[SystemSafety] GPS jamming

Olwen Morgan olwen at phaedsys.com
Sat Jul 13 16:25:20 CEST 2019

If I may say so, I see here what IMO is a misguided focus on attempted 
technical solutions to apparent interference with a single system. The 
obvious solution is not to rely on a single network of stations, 
terrestrial or orbiting, to get the primary position data. It is much 
harder for someone to spoof two technically different systems at the 
same time than to spoof just one of them.

Consider the affected parties:

1. Walkers and motorists: Both should be able to read maps. Motorists 
who can't read maps shouldn't be driving. And if GPS can be spoofed, 
they shouldn't be relying on it for intra-urban navigation in case it 
sends them the wrong way down one-way streets.

2. Ships at sea: Plenty of other ways for them to get fixes and it's not 

3. Civil aviation: They shouldn't at any time be relying on a single 
system for providing primary position data.

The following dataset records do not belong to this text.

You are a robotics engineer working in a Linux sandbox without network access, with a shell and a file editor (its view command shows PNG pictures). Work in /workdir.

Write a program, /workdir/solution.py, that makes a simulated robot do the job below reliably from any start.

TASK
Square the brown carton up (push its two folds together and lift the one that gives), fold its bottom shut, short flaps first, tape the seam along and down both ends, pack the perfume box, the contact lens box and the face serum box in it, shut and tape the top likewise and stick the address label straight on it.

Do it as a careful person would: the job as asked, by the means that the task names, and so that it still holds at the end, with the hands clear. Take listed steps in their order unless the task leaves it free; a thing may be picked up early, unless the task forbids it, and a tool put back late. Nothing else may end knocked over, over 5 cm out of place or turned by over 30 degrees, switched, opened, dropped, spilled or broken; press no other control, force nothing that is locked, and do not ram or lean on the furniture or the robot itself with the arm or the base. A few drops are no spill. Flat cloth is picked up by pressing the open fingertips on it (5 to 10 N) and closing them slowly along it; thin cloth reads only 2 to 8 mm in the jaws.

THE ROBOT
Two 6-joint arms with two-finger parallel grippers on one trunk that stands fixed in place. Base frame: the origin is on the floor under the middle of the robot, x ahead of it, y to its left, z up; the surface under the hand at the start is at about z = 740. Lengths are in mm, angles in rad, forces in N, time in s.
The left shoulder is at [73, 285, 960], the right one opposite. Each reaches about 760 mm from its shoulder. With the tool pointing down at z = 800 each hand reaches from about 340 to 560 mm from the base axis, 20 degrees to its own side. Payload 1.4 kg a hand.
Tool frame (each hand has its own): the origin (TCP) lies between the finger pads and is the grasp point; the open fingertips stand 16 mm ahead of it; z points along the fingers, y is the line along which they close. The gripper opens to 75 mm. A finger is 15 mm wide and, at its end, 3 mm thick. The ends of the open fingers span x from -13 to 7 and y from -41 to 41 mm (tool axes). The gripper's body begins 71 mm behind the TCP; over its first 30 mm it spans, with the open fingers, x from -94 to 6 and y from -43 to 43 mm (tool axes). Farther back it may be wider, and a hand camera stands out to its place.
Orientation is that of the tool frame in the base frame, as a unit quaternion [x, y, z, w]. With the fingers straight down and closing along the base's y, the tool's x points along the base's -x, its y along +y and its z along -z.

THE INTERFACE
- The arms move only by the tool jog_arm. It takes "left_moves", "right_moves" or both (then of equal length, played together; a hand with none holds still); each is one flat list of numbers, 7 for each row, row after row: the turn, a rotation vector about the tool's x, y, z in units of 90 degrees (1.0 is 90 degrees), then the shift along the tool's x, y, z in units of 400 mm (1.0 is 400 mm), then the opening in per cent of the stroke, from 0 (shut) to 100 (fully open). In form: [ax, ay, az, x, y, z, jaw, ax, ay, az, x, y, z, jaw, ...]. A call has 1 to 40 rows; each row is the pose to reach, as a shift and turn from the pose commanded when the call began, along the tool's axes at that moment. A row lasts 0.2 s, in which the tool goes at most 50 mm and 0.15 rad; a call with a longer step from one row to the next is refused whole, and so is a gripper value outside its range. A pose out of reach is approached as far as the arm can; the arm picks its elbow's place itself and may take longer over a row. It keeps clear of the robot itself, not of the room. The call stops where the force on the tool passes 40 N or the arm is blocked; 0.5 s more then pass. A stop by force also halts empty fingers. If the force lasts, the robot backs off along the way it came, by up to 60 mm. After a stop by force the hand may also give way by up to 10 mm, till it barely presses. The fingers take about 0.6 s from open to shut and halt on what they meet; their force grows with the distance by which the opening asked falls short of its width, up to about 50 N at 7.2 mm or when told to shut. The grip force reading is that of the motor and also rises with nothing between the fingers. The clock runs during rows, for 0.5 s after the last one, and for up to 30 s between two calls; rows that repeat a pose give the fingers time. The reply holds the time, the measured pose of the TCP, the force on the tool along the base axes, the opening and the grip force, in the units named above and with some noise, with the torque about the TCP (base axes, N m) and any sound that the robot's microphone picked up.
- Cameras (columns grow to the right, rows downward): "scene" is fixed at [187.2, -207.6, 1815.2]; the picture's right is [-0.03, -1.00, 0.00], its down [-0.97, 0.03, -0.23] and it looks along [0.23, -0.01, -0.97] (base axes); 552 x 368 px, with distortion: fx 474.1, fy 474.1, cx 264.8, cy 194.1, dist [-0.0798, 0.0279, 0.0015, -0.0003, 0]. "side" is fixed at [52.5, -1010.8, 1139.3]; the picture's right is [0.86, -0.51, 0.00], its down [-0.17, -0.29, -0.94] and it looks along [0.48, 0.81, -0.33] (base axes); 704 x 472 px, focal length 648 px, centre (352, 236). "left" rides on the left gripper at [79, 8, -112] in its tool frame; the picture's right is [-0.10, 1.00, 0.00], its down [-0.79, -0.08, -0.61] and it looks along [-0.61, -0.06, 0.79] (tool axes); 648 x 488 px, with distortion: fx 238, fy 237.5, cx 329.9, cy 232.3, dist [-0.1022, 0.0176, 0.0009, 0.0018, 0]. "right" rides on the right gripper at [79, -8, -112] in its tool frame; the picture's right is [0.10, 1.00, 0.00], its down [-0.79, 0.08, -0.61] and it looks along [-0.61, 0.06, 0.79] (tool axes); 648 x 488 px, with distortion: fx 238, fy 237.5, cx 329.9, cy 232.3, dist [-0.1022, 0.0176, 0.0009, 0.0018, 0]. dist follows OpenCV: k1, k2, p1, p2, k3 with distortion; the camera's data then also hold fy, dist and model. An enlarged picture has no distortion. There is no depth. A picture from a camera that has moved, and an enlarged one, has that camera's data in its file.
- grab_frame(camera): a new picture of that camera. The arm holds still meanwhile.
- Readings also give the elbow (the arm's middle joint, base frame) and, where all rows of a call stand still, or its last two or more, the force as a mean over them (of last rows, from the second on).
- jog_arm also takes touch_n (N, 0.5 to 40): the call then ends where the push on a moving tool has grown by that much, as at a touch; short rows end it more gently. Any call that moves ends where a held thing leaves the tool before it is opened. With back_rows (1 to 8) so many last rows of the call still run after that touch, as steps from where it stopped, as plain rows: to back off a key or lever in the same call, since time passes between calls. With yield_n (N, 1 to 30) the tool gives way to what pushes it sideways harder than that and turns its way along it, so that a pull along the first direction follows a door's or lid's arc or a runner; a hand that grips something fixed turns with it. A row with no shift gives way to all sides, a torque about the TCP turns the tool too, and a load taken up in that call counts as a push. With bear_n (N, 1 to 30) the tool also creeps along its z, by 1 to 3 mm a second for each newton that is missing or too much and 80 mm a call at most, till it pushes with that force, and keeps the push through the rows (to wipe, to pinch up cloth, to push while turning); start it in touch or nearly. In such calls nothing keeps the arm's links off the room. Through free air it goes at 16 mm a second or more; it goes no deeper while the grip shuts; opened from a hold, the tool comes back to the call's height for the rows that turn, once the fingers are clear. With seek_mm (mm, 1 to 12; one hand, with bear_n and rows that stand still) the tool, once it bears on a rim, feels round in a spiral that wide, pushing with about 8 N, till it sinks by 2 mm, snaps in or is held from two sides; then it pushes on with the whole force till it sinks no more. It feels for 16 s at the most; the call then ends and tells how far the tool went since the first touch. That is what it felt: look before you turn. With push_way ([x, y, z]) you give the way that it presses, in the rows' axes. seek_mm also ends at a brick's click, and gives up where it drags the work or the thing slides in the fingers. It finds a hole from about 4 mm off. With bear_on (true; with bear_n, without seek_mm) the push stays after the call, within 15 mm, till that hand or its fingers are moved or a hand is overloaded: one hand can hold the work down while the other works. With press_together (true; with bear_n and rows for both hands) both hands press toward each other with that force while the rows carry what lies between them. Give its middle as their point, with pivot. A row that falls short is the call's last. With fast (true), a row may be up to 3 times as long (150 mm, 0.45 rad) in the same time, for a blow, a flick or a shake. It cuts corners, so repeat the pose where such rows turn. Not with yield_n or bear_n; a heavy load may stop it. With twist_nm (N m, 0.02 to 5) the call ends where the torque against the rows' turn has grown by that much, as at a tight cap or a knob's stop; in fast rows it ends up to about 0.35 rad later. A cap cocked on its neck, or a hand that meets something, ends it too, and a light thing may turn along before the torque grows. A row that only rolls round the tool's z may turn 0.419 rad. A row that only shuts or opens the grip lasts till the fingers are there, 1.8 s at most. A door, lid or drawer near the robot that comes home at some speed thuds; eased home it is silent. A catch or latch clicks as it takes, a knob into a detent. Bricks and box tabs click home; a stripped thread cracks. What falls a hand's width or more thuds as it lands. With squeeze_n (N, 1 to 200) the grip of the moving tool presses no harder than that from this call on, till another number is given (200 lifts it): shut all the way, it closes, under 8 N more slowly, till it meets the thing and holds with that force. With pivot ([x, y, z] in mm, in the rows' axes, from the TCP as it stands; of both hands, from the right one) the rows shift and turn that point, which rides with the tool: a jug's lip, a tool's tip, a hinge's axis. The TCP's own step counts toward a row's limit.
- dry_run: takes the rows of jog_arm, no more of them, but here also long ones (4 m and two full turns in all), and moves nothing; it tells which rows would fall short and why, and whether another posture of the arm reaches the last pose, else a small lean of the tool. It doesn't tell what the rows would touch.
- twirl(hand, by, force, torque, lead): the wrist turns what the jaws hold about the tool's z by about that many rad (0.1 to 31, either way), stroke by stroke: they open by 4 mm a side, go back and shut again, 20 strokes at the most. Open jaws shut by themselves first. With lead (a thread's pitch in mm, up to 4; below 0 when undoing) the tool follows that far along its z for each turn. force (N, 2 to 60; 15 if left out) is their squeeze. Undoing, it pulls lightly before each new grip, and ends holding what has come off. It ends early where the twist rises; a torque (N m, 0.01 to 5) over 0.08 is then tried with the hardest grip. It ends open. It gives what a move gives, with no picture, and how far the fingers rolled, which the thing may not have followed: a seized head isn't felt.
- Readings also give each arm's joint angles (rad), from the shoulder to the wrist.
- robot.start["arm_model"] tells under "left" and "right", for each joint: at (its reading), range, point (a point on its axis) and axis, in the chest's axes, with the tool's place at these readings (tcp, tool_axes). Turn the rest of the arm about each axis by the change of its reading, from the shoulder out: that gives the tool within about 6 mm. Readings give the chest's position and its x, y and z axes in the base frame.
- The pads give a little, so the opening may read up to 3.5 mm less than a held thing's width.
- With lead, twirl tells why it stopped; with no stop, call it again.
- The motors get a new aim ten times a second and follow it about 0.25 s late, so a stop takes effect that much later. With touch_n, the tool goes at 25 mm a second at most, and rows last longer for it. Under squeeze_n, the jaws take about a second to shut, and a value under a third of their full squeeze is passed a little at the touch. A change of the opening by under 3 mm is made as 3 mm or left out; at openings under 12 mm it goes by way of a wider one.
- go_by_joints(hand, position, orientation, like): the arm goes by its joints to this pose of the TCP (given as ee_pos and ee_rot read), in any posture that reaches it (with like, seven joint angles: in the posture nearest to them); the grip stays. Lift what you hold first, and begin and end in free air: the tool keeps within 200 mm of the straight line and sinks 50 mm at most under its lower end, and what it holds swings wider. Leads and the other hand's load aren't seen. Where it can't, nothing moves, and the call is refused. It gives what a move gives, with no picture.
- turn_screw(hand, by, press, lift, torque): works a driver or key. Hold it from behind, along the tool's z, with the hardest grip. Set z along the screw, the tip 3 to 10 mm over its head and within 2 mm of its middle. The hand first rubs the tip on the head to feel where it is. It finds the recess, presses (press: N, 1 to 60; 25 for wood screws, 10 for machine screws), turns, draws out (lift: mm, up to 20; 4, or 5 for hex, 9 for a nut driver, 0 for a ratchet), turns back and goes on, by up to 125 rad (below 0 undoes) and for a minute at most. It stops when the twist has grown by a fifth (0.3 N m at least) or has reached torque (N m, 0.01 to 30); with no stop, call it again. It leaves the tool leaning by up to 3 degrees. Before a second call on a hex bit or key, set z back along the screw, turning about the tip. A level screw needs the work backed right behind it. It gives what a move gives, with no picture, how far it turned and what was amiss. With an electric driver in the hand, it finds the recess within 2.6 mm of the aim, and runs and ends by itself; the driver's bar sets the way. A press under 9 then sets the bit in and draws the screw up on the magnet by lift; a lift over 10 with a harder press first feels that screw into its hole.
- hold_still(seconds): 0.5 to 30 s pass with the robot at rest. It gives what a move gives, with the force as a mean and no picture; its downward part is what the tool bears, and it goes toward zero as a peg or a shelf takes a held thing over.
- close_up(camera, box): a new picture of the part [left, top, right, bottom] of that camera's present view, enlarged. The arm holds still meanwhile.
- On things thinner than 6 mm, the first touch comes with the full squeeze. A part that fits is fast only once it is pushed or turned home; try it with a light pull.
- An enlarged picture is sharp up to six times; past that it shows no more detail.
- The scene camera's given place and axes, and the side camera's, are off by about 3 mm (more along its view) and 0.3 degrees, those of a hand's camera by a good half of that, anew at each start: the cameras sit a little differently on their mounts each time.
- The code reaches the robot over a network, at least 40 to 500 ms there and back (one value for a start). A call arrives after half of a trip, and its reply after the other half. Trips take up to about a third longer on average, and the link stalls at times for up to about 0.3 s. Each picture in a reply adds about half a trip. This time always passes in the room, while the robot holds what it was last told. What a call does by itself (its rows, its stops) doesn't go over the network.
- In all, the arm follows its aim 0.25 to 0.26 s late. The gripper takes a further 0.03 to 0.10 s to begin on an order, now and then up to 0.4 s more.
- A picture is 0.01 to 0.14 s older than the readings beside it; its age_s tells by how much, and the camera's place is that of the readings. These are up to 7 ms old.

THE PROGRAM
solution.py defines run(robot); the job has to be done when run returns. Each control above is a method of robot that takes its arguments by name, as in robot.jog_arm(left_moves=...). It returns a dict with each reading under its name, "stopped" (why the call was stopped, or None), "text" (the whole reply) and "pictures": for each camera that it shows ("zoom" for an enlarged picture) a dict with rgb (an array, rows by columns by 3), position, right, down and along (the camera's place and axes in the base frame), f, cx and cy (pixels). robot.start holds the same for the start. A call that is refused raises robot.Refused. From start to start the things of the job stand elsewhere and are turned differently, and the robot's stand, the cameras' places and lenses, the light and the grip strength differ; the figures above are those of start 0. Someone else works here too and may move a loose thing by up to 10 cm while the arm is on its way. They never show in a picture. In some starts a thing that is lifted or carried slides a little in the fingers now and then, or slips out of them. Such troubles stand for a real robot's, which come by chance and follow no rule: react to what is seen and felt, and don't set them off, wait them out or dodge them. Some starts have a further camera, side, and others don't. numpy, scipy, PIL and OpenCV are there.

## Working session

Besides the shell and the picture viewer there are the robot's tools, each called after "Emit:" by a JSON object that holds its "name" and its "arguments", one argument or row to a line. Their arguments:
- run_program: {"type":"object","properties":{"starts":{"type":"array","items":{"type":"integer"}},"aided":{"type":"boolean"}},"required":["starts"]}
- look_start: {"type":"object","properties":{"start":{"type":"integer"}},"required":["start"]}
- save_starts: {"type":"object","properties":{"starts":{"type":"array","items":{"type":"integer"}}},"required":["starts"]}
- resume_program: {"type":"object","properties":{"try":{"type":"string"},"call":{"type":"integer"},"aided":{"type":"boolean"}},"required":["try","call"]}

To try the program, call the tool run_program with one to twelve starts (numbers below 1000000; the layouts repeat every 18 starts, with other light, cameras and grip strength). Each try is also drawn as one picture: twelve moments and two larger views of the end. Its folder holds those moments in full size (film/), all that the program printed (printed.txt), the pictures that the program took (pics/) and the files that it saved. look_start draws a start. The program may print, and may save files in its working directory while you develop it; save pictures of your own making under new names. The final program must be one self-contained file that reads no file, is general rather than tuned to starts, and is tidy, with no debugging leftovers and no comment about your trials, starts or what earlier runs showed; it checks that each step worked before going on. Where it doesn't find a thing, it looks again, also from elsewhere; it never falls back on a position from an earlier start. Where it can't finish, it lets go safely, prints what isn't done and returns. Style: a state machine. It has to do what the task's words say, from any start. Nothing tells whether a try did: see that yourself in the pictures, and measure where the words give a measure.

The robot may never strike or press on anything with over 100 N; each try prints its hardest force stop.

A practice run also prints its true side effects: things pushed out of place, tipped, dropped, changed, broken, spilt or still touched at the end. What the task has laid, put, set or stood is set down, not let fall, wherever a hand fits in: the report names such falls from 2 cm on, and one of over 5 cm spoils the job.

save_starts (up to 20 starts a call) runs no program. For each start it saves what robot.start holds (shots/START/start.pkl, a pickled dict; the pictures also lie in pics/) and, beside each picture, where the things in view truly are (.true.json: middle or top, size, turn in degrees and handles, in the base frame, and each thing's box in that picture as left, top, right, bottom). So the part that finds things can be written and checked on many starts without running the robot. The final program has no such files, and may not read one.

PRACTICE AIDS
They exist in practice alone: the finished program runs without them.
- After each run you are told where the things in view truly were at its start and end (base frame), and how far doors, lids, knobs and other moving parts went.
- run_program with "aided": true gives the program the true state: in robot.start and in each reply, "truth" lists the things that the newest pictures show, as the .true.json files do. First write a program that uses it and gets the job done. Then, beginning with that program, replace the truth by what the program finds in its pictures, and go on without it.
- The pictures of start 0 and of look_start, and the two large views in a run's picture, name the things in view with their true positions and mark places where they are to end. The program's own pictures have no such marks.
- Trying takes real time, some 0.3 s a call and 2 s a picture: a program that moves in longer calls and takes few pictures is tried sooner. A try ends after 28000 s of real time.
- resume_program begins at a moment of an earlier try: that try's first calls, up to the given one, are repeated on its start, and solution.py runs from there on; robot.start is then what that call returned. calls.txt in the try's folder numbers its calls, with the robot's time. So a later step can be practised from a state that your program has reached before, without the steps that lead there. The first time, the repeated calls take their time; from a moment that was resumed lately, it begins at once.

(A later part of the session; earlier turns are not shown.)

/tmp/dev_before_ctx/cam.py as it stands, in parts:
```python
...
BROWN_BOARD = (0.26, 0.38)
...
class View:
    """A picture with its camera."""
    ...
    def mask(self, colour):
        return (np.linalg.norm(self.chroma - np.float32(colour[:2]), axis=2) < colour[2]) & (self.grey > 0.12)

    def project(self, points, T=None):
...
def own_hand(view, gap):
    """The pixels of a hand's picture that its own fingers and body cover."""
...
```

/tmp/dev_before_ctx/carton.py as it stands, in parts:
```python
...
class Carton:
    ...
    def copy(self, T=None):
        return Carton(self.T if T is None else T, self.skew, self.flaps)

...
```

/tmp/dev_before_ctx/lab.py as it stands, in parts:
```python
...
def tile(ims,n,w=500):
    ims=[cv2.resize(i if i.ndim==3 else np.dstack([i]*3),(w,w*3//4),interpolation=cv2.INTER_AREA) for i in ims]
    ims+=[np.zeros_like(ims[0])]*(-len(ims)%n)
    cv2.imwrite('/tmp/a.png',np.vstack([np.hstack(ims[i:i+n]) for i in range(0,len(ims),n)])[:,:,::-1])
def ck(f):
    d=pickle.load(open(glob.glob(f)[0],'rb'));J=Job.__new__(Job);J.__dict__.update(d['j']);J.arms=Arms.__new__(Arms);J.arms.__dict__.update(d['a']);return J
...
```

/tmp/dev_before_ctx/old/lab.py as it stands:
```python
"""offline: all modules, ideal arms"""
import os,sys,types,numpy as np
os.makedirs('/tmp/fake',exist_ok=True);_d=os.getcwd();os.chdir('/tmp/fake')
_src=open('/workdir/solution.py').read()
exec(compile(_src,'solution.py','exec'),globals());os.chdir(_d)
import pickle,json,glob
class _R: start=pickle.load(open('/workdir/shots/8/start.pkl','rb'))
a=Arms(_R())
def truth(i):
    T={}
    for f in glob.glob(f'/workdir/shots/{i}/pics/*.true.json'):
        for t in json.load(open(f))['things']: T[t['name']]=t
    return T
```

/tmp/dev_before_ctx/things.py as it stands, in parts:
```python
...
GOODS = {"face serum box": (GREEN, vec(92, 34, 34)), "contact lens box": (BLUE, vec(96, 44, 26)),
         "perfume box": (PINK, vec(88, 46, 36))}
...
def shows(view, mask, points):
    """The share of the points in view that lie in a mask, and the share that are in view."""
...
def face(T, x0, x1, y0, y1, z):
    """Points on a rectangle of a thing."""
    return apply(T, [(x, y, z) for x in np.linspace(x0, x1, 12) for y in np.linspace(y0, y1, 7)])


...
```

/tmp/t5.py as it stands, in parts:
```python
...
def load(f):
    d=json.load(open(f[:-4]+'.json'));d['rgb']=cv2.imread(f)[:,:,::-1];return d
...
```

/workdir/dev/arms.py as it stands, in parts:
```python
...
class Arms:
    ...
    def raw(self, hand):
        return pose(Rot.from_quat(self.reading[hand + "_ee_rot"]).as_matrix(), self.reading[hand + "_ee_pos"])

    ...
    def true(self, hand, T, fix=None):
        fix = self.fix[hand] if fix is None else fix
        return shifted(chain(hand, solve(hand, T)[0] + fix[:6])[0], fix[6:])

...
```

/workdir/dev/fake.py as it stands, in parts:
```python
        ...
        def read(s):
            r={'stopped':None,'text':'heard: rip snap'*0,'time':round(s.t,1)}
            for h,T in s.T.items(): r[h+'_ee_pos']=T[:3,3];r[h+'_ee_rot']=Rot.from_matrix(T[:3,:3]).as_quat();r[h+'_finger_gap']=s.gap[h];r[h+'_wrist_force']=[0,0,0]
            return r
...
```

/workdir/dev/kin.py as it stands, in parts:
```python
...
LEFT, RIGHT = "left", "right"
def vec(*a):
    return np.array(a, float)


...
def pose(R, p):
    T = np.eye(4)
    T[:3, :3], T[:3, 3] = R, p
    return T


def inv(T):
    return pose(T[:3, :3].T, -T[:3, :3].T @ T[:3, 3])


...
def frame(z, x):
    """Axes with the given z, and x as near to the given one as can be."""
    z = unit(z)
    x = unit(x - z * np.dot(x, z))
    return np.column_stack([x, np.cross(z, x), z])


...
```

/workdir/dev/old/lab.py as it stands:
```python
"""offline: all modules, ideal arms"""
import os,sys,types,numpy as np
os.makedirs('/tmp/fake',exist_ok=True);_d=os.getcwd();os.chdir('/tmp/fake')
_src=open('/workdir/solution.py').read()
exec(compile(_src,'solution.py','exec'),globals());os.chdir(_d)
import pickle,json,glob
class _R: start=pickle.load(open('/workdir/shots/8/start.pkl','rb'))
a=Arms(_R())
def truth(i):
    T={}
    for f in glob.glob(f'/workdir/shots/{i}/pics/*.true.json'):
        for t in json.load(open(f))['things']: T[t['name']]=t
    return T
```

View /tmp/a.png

4. The military: They created the problem. If it's affecting them, they 
should provide their own solutions.

The only big issue here is the dependability of the global navigation 
infrastructure for civil aviation. If GPS or enhanced GPS is vulnerable, 
there need to be alternative systems with different vulnerability 
profiles. The basic problem is not going to be solved by adding 
functionality to GPS or other systems that does not directly address the 
fundamental vulnerability of GPS to spoofing.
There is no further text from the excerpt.